Малышка смеялась. Я повернулся, притянул хохотушку и вытер руку о её белоснежное платье. Такая чистюля!
— Кристалл! — приказал я.
Она вложила его мне ладонь, продолжая улыбаться. Я подошёл к матросу с сердцем и вдавил кристалл ему в лоб. Тот погрузился без остатка, и глаза Вика сначала прояснились, а затем наполнились узнаванием.
— Якоб, — вымолвил он, — беги!
Но я не успел сделать и шага, как энергетическая паутина мира монстров опутала, спеленала меня.
— Ах, Крид, ты такой милашка, когда перестаёшь придуриваться добрячком! Ты так меня повеселил, что я решила тебя оставить. Ну, что ты улыбаешься и сияешь, как мерзкое солнышко?
— Я рад, что мы наконец-то вернёмся домой, в родное Зазеркалье. Ты пойдёшь со мной, мой Зверь, моё Безумие. Поднять паруса!
— Не-е-ет! — заверещала девчонка и остановила корабль у самого Зеркала, бесконечная поверхность которого уходила вверх и в стороны. В покрывавшей её у подножия вязкой слизи копошились и вскрикивали от боли дети. Из них королева черпала силы. А по ту сторону Зеркала спал Снежный лес и ждал запорошенный снегом ледяной трон её тюрьмы.
— Домой, родная, домой…
Летучий медленно двинулся вперёд, преодолевая вязкую волю.
— Значит, таков твой выбор? — спросила королева, став на носу корабля, глядя на приближающуюся зеркальную гладь, которую отделяло от бушприта лишь несколько метров пустоты.
— Да, это мой выбор, — ответил я, яростно понукая Летучий.
— Человеческая жестокость не знает границ! — сказала королева и, стремительно пробежав, оттолкнулась от бушприта, прыгнула вперёд и разбила Зеркало.
И ВСЁ ПОГЛОТИЛА ТЬМА
Я кричу, а из глотки моей безграничной ночи тишина,
Шелест свежей травы да сверчков трескотня.
А из глотки моей только слёзы без слёз,
Только стоны без муки да нервный психоз.
Я кричу, тишиной разрывая себя.
Я кричу, а во мне безнадёжности тьма.
Я кричу, а в ответ лишь глухая тоска.
Я кричу и не ведаю крику конца…
Маленькая королева обнимала меня, пришедшего побеждать. Детская безусловная любовь дала трещину от боли потери Веля, и обезумевшим эхом звучали слова: «Человеческая жестокость не знает границ». Её руки обагрены кровью, изрезанные осколками Зеркала. Я плакал, превращаясь в маленького мальчика, и понимал, что не справляюсь с ней. Безграничное безумие захлёстывало страдающее сознание и волнами подкатывало к горлу. Я замерзал, словно навсегда. А королева баюкала меня, как собственного ребёнка, и выглядела семнадцатилетней. Она больше не смеялась, будто вовсе разучилась это делать.
Детские игры кончились…
Безысходность.
Из четырёх стен, потолка и пола выхода нет.

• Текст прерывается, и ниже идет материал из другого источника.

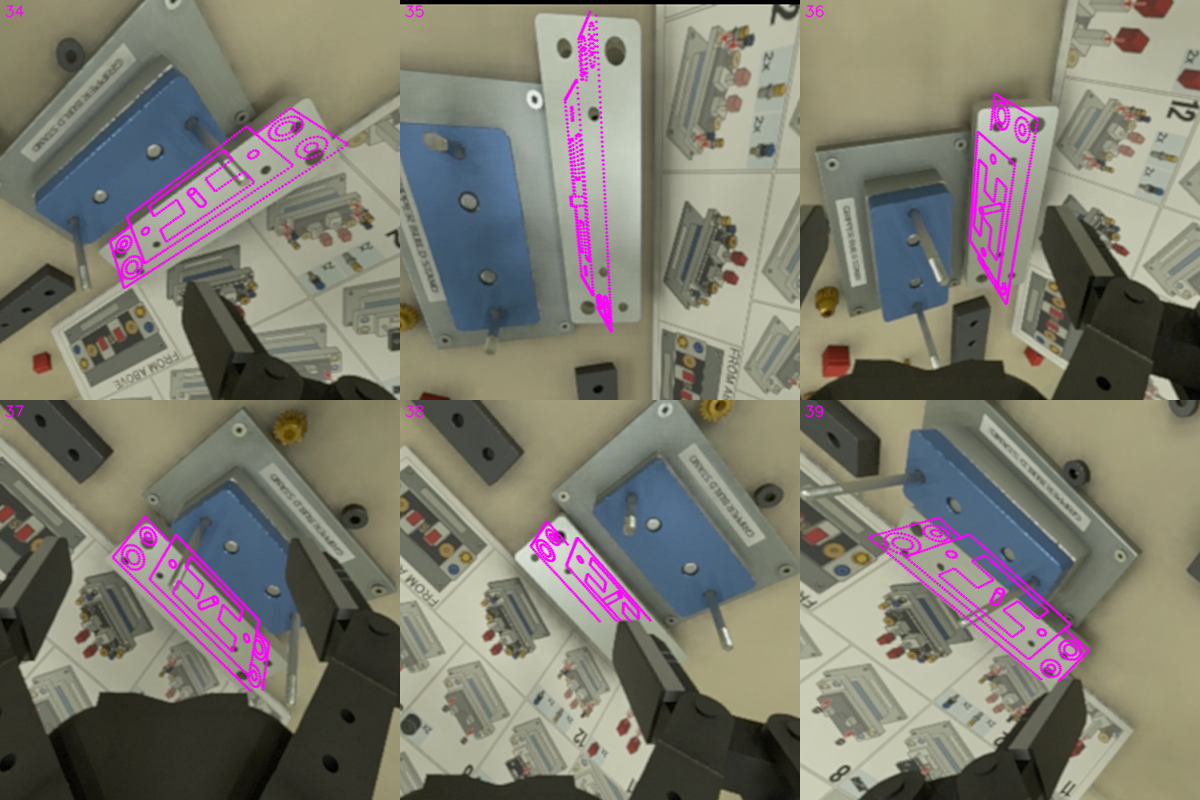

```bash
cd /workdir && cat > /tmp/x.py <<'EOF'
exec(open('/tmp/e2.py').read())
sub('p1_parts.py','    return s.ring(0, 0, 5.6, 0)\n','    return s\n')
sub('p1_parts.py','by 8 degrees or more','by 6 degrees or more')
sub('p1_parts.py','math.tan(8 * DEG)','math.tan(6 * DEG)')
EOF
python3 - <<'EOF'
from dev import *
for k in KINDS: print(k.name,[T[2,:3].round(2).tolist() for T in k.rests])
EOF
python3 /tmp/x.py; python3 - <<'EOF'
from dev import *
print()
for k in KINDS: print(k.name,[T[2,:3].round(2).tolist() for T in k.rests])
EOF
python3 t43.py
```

Безумие мягкой поступью истерических лап, дрожащих от ярости, что внутри, входит в душу и пьёт молоко моего существа.
Я плачу, и слёзы срываются вниз, и земля заходится в крике, не выдержав горя потерь.
И мир расплавленной темницей души содрогается в смерти.
Небо: чёрное, голубое, любое — молчит, смеётся, плачет дождём, задыхается зноем.
Я знаю: моя безысходность всегда со мною.
Из четырёх стен, потолка и пола выхода нет!